- Directed by: Antonio Lexerot Vincent J. Roth
- Written by: Vincent J. Roth
- Produced by: Surge of Power Enterprises
- Starring: Vincent J. Roth; Eric Roberts; Nichelle Nichols; Linda Blair; Gil Gerard;
- Cinematography: Mario DeAngelis
- Edited by: Ernest P. Eich IV
- Music by: Ken Fix
- Production company: Surge of Power Enterprises
- Release date: 2016;
- Running time: 88 minutes
- Country: United States
- Language: English

= Surge of Power: Revenge of the Sequel =

Surge of Power: Revenge of the Sequel is a 2016 American independent superhero comedy film directed by Antonio Lexerot and Vincent J. Roth, who also stars as the lead character. It is the second film in the Surge of Power series, produced by Surge of Power Enterprises, and follows the 2004 movie Surge of Power: The Stuff of Heroes. The film follows superhero Surge as he faces new and returning enemies.

== Plot ==
Surge of Power: Revenge of the Sequel follows Gavin Lucas/Surge, an openly gay superhero, as he confronts two threats: his old enemy Metal Master, recently paroled from prison, and a new psychic villain named Augur. Augur seeks revenge against retired superhero Omen, his former mentor, by harnessing the power of Celinedionium hidden beneath a Las Vegas casino. Assisted by his allies, Surge tracks Augur to Hoover Dam, where a battle temporarily stops the villain's plan. However, Augur escapes and revives "The Council", a dormant group of supervillains from Omen's past, forcing her out of retirement. In the climax, Surge convinces Metal Master to betray Augur, while Omen confronts her former protégé. Though the heroes prevent Augur's scheme, the film ends with hints that The Council remains a threat.

== Cast ==

- Vincent J. Roth as Gavin Lucas / Surge
- John T. Venturini as Hector Harris / Metal Master
- Eric Roberts as Augur
- Sean Rogers as Todd
- Mariann Gavelo as Wendy
- Michael Murray as Marvin
- Nichelle Nichols as Omen
- Robert Picardo as Omen (Male Form)
- Linda Blair as Helen Harris
- Gil Gerard as Harold Harris

== Production and release ==
The film was produced independently with a limited budget and filmed on location in Los Angeles, Las Vegas, and at Hoover Dam. It included several cameos from sci-fi and pop culture figures, including Bruce Vilanch, Shannon Farnon, Frank Marino, Larry Thomas, Noel Neill, Jack Larson, Michael Gray, John Haymes Newton, Lou Ferrigno, Jay Underwood, Alex Hyde-White, Carl Ciarfalio, Joseph Culp, Walter Koenig, Richard Hatch, Marina Sirtis, Paul McGann, Nicholas Brendon, Manu Bennett, Eddie Mekka, Dawn Wells, Rebecca Staab, Kathy Garver, Sean Kenney, Francine York, Kato Kaelin, Murray Langston, Ken Davitian, Oscar Goodman and Linda Blair.

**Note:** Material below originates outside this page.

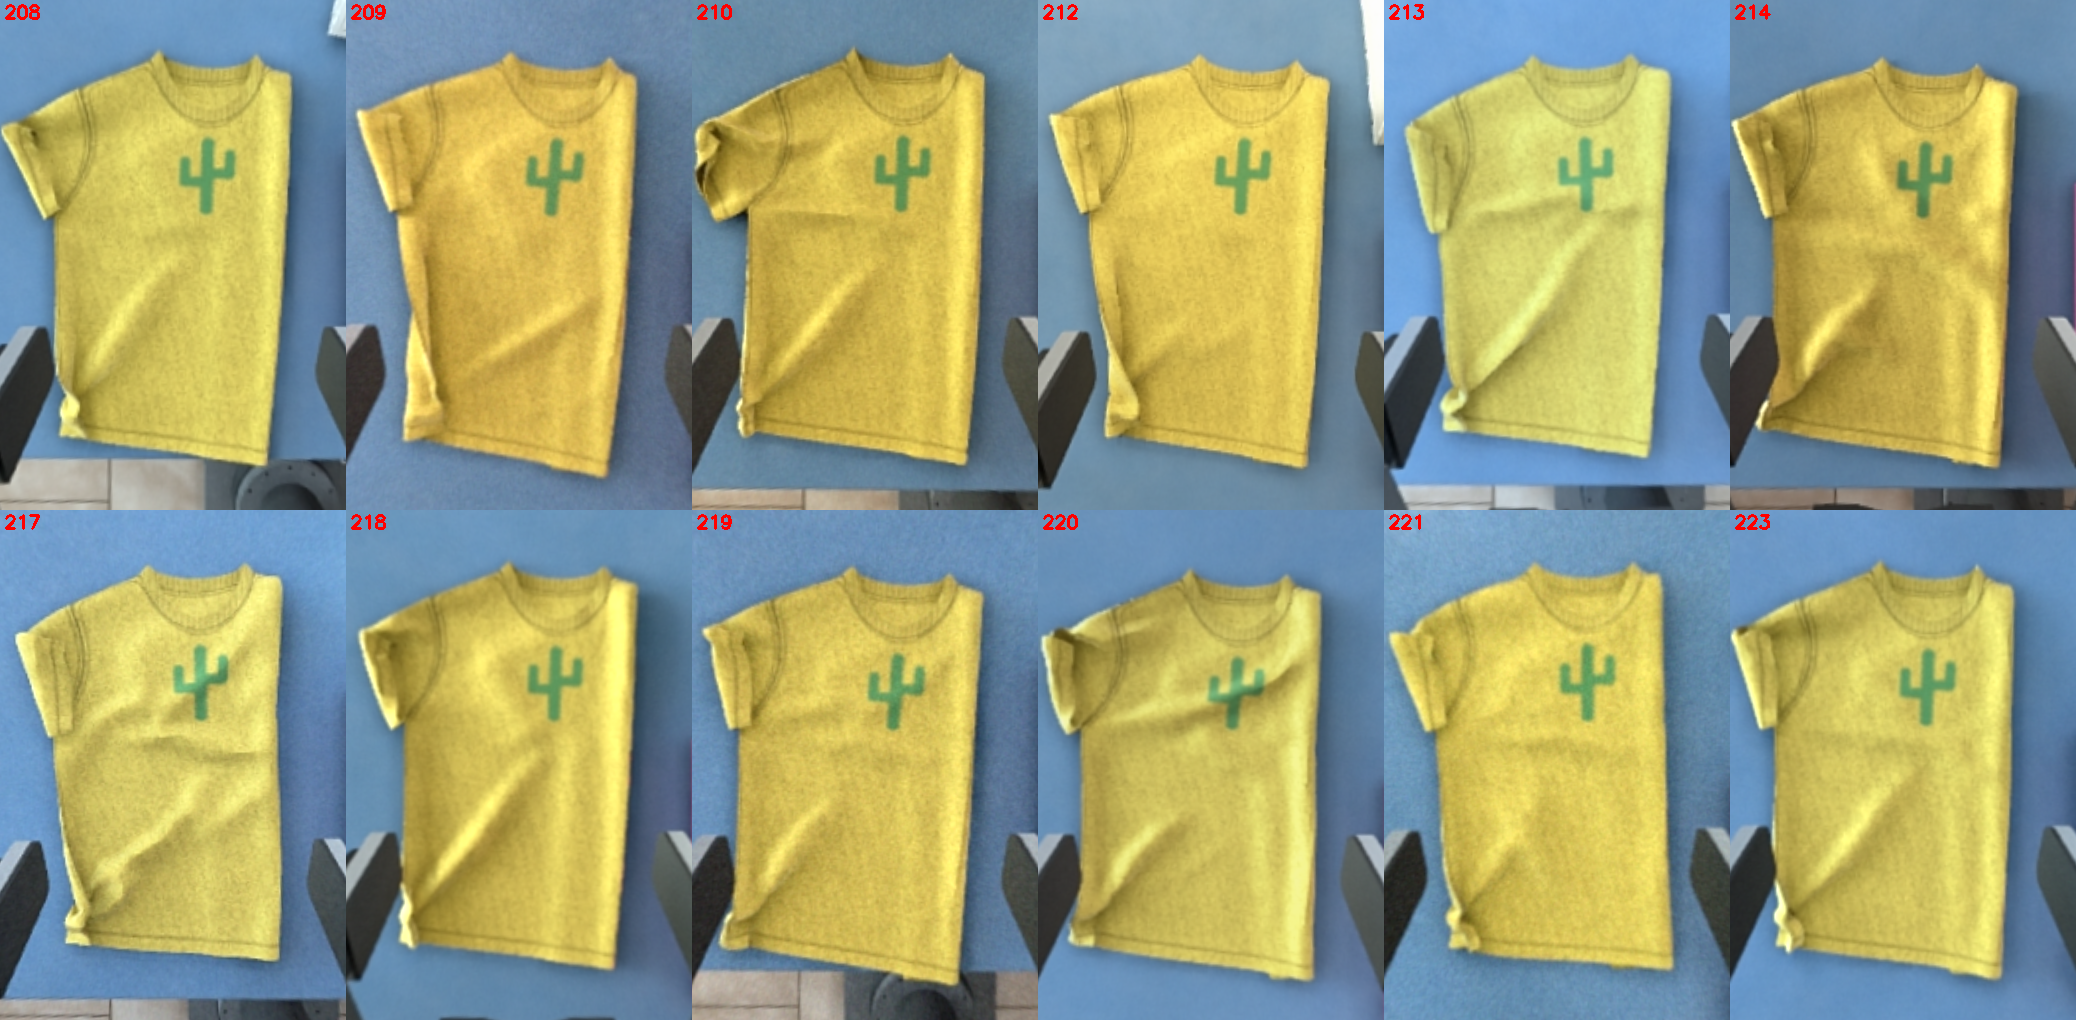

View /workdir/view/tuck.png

Revenge of the Sequel had a limited theatrical release in January 2018 and is available on DVD, Blu-Ray and for streaming on some platforms.

== Reception and criticism ==
The film received mixed reviews. Frank Scheck of The Hollywood Reporter described it as “gleefully campy” but lamented its “public-access television - level effects”. Kimber Myers of the Los Angeles Times criticized both its script and technical execution. Roger Moore of Movie Nation faulted its reliance on cameos at the expense of coherent storytelling, calling it “a played-out idea excruciatingly executed”. Conversely, Jennie Kermode of Eye for Film called it "a joyous low budget romp", and David-Elijah Nahmod of the Bay Area Reporter deemed it "loads of fun".

Some LGBTQ+ reviewers lauded the inclusion of an openly gay superhero as a genre milestone. The film also won several awards, including Best Villain (Eric Roberts) and Best Special Effects at the 2017 Action On Film Festival, Best Comedy at the 2017 Nevada International Film Festival, and Most Inspirational Lead Character at La Palma Rosa.